This skill does not recommend Sci-Hub, Library Genesis (LibGen), Anna's Archive, or paywall-redirector services like 12ft.io / removepaywall.com. These are widely used in the research community but sit in clear legal grey-to-red zones (depending on jurisdiction) and have been targets of DMCA takedowns, publisher lawsuits, and domain seizures. Use the legitimate open-access paths above; if a paper truly isn't available, the author-contact and ILL paths in this skill have very high success rates without legal exposure.

Browser reader mode for soft paywalls

Activating reader mode

This bookmarklet only works for soft / metered paywalls where the publisher loads the article HTML and visually overlays a subscription prompt — the content is already in the DOM, just hidden. It does not defeat hard paywalls (NYT, WSJ, FT, The Atlantic, Bloomberg, Stratechery, etc.) where article HTML is server-side gated; on those sites the bookmarklet simply removes overlays and reveals nothing useful. Systematic use to read otherwise-paywalled content may violate the publisher's ToS — use it only as a reader-mode shim for content you legitimately have access to.

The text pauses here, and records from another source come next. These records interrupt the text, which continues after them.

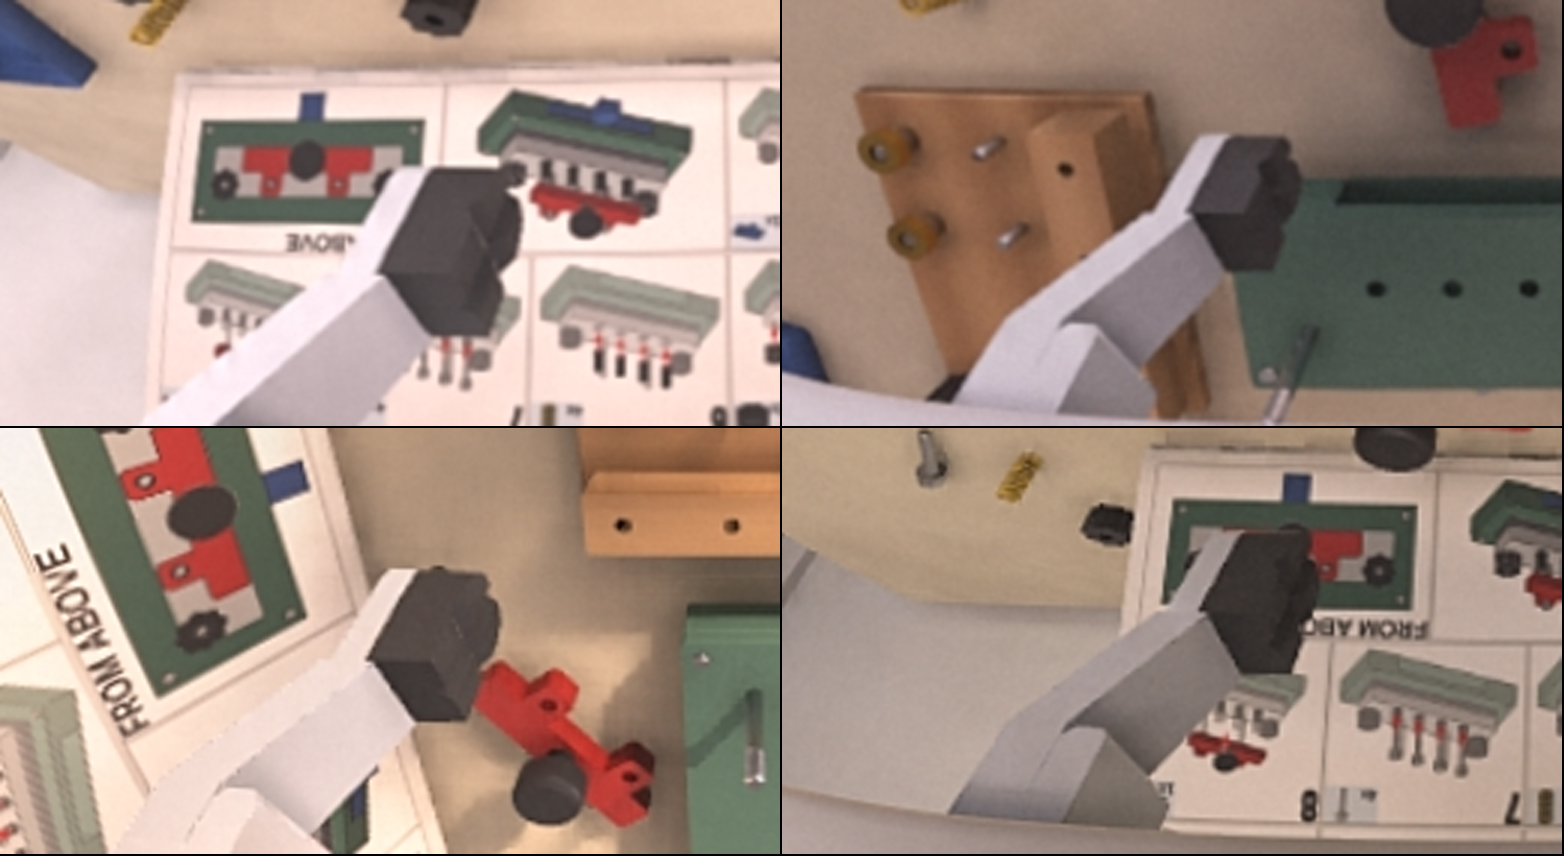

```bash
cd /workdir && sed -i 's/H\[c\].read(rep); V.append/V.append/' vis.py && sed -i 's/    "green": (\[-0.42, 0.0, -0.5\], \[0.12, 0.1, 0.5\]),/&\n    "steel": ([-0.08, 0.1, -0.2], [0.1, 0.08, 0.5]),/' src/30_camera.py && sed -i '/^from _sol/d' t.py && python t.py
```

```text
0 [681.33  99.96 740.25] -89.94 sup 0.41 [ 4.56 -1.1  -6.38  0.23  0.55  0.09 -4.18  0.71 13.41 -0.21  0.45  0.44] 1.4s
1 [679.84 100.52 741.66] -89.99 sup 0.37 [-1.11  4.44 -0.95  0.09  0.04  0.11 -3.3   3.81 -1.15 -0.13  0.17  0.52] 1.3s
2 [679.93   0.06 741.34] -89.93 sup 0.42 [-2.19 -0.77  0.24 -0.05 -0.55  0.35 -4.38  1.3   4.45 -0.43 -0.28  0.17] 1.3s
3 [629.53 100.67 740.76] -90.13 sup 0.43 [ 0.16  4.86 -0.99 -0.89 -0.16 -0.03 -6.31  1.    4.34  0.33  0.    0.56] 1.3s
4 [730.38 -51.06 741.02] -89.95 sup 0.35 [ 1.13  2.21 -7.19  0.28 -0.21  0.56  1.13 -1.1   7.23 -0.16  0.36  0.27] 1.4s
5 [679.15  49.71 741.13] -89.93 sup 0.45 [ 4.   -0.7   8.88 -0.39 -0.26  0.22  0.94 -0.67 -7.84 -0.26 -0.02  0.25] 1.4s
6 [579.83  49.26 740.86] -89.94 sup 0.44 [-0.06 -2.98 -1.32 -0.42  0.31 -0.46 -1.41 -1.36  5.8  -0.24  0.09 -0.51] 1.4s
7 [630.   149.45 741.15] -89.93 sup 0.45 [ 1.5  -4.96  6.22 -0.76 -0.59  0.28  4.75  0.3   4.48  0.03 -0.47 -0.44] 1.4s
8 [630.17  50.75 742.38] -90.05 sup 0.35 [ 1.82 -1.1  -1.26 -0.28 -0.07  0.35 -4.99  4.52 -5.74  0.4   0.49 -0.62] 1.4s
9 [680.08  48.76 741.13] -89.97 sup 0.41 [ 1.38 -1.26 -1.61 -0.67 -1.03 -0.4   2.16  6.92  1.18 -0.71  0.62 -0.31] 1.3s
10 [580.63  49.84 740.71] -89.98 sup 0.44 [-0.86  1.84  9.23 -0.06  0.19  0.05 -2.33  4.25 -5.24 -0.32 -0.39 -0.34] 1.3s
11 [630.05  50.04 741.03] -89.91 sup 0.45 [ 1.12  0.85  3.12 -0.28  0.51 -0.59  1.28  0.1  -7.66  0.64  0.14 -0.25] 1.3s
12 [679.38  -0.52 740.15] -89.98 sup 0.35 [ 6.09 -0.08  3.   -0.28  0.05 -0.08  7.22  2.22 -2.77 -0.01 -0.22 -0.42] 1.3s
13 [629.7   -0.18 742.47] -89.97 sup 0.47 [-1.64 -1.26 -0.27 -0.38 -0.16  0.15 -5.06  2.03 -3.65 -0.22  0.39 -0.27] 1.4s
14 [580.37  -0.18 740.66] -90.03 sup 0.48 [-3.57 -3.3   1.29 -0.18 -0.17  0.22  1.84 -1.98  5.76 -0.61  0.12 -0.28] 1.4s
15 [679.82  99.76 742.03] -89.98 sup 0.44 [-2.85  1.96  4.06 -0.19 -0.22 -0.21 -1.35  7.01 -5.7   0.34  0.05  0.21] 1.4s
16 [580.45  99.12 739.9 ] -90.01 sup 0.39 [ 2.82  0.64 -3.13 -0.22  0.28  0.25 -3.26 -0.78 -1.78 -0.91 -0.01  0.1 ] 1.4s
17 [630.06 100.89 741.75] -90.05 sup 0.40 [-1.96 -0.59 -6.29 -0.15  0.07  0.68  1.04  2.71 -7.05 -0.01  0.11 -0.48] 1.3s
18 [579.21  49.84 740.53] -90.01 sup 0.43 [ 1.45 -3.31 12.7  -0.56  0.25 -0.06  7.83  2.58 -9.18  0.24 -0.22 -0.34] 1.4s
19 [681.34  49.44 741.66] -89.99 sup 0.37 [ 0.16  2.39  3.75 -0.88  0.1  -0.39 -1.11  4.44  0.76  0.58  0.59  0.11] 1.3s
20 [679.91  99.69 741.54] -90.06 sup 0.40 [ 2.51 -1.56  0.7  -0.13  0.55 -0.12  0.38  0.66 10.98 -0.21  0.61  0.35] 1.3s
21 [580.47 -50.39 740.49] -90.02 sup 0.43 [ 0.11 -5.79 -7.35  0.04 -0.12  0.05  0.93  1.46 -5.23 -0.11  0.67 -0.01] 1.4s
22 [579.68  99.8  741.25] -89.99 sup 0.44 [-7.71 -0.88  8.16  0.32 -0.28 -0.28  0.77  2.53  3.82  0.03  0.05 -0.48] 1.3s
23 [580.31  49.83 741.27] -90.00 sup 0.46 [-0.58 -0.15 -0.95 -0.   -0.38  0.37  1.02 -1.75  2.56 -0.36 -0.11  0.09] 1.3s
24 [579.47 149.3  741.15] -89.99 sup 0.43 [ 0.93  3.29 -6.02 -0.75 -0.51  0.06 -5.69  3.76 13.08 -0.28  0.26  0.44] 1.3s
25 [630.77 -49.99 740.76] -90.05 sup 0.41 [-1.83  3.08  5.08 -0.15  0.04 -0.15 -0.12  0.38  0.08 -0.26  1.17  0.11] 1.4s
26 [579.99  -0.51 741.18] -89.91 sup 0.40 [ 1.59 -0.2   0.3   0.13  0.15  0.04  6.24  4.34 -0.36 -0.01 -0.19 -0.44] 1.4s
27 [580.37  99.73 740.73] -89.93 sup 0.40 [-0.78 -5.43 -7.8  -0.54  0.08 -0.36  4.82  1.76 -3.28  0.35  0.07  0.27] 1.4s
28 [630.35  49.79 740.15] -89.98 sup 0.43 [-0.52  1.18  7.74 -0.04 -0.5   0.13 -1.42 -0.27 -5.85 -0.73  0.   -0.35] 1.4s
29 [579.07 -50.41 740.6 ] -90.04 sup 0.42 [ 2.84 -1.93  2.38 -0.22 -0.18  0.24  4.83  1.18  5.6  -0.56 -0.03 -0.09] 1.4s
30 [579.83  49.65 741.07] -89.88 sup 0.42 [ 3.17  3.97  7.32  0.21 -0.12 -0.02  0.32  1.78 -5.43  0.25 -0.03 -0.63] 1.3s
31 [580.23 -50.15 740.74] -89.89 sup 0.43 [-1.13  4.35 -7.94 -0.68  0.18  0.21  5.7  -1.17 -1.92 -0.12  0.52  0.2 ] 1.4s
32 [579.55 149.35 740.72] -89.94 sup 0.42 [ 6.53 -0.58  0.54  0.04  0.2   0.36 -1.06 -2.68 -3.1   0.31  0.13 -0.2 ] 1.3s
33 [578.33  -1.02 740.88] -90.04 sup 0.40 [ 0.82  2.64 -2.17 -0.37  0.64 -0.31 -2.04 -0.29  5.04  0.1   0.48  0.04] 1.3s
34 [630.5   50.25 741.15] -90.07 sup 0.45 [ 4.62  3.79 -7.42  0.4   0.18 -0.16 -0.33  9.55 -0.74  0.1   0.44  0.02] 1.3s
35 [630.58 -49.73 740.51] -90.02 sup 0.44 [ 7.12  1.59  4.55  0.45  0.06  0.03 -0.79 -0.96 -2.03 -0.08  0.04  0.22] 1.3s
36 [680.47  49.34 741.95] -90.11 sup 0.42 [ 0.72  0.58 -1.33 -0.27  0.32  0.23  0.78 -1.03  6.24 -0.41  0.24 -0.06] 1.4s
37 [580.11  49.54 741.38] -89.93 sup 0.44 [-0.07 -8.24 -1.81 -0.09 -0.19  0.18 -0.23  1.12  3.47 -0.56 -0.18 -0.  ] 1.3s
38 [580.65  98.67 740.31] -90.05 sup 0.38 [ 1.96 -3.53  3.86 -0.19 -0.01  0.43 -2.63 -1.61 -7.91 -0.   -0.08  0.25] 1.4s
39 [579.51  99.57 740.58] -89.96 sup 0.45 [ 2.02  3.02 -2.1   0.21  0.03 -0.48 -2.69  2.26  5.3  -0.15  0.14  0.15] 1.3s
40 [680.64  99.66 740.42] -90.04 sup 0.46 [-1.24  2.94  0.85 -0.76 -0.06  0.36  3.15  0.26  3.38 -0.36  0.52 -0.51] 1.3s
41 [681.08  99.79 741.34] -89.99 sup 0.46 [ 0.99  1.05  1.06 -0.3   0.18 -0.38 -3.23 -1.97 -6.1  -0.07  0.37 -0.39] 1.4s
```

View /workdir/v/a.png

// Bookmarklet to strip soft-paywall overlays so reader mode works
// Works on some soft paywalls that load content before blocking

javascript:(function(){
    // Try to extract article content
    var article = document.querySelector('article') ||
                  document.querySelector('[role="main"]') ||
                  document.querySelector('.article-body') ||
                  document.querySelector('.post-content');

    if (article) {
        // Remove paywall overlays
        document.querySelectorAll('[class*="paywall"], [class*="subscribe"], [id*="paywall"]')
            .forEach(el => el.remove());

        // Remove fixed position overlays
        document.querySelectorAll('*').forEach(el => {
            var style = getComputedStyle(el);
            if (style.position === 'fixed' && style.zIndex > 100) {
                el.remove();
            }
        });

        // Re-enable scrolling
        document.body.style.overflow = 'auto';
        document.documentElement.style.overflow = 'auto';

        console.log('Overlay removed. Content may now be visible.');
    }
})();

Reader mode by browser

| Browser | How to Activate | Effectiveness | |---------|-----------------|---------------| | Safari | Click Reader icon in URL bar | High for soft paywalls | | Firefox | Click Reader View icon (or F9) | High | | Edge | Click Immersive Reader icon | Highest | | Chrome | Side panel → Reading mode (stable since Chrome 114, May 2023) | Medium |

Library database access

Checking library access programmatically

# Most library databases require authentication
# This shows how to structure library API access

class LibraryAccess:
    """Access pattern for library databases."""

    # Common library database endpoints
    DATABASES = {
        'pressreader': {
            'base': 'https://www.pressreader.com',
            'auth': 'library_card',
            'content': '7000+ newspapers/magazines'
        },
        'proquest': {
            'base': 'https://www.proquest.com',
            'auth': 'institutional',
            'content': 'news, dissertations, documents'
        },
        'jstor': {
            'base': 'https://www.jstor.org',
            'auth': 'institutional',
            'content': 'academic journals, books'
        },
        'nexis_uni': {
            'base': 'https://www.nexisuni.com',
            'auth': 'institutional',
            'content': 'legal, news, business'
        }
    }

    @staticmethod
    def get_pressreader_access_methods():
        """Ways to access PressReader through libraries."""
        return {
            'in_library': 'Connect to library WiFi, visit pressreader.com',
            'remote': 'Log in with library card credentials',
            'app': 'Download PressReader app, link library card',
            'note': 'Session length varies by library; typically requires re-authentication every 24-72 hours'
        }

# Interlibrary Loan (ILL) workflow
def request_via_ill(paper_info: dict, library_email: str) -> str:
    """Generate interlibrary loan request.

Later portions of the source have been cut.